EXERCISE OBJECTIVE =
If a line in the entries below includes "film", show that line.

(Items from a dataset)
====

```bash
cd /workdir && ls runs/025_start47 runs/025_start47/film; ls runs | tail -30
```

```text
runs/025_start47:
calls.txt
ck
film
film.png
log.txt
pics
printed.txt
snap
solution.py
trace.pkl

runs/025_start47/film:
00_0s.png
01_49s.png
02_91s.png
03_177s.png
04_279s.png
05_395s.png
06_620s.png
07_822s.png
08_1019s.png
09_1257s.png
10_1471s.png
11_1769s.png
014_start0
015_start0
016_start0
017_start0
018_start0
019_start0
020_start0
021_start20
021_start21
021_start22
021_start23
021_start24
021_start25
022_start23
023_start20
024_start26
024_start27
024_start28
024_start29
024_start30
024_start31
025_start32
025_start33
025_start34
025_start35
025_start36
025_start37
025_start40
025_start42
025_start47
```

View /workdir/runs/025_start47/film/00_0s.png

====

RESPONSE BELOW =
cd /workdir && ls runs/025_start47 runs/025_start47/film; ls runs | tail -30
film
film.png
runs/025_start47/film:
View /workdir/runs/025_start47/film/00_0s.png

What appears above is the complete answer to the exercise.